Shares of Weight Watchers International Inc. (WW 7.16%) -- which rebranded itself as WW last month -- plummeted 29.7% on Friday, after the weight-loss products and services company announced underwhelming third-quarter 2018 results.
That's not to say WW's performance looked bad on the surface. Revenue climbed 13% year over year to $365.8 million, while adjusted net income climbed more than 50% to $0.94 per share. Analysts, on average, were expecting adjusted earnings of $0.99 per share on revenue of $365.8 million.
Weight Watchers was also quick to point out that its number of subscribers grew nearly 25% year over year to 4.2 million, including 2.7 million digital subscribers and 1.4 million meeting subscribers. But that's also down from roughly 4.5 million subscribers it boasted three months ago.

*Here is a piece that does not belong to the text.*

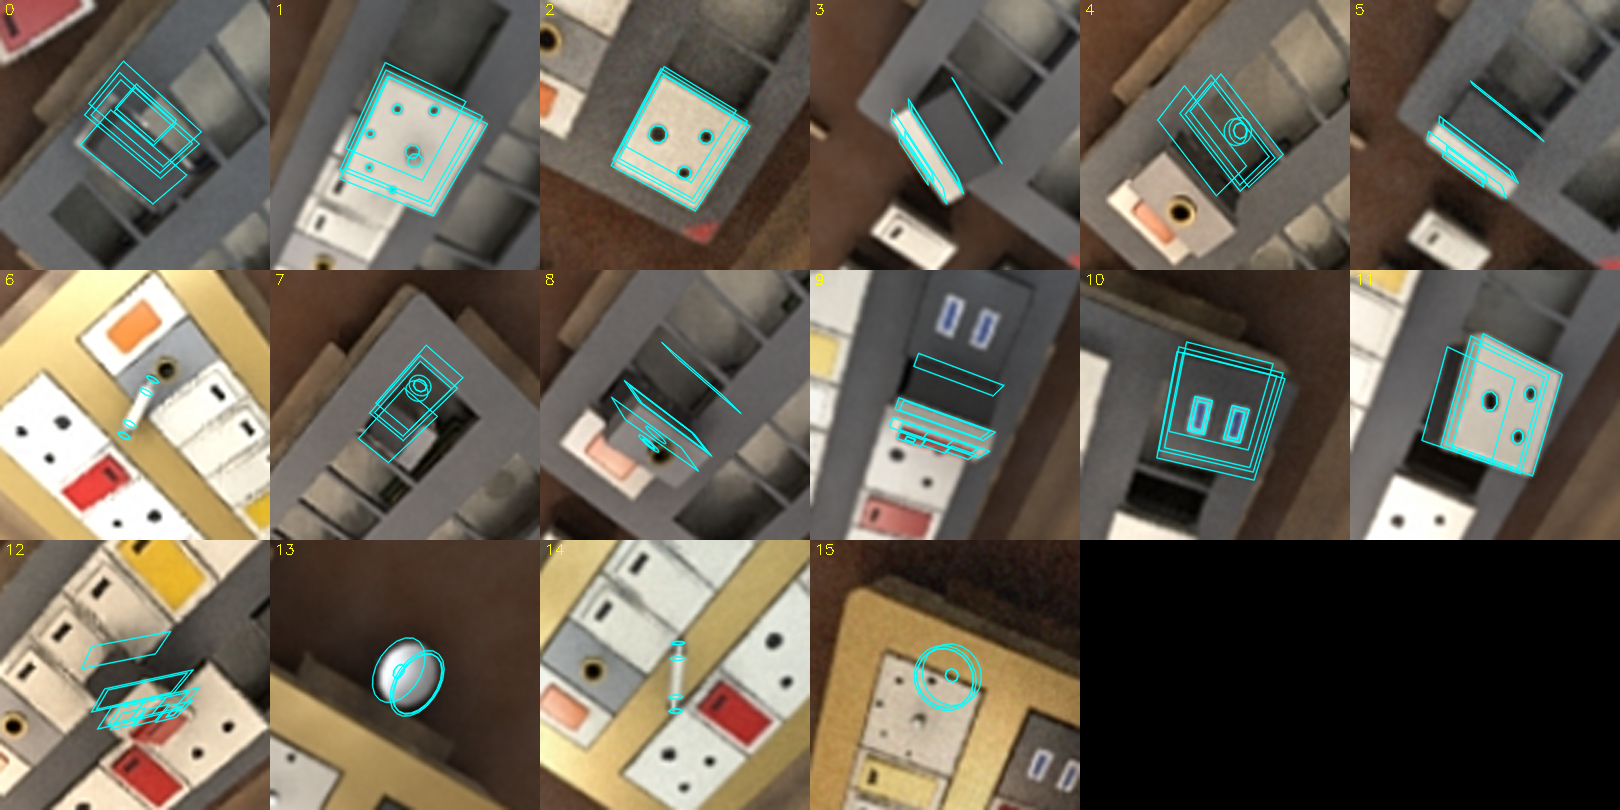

WW CEO Mindy Grossman remained optimistic:
As we expand our mission from being the global leader in weight management to becoming the world's partner in wellness, we marked a major milestone with our rebranding as WW. We are also enhancing our digital experience in ways that are meaningful to our members' lives, including through the launch of WellnessWins, our first loyalty and rewards program. We have accomplished a great deal in 2018; however, I believe the true impact of our bold moves will be realized in 2019 and beyond.
WW also revised its full-year 2018 earnings guidance to between $3.15 and $3.25 per share, narrowed from its old target for between $3.10 and $3.25 per share.
Of course, as Grossman teased, WW may be taking all the right steps to resume sustained, profitable growth on a sequential basis next year. But given its underperformance relative to Wall Street's expectations, and its continued subscriber losses in the meantime, it's no surprise to see shares falling hard today.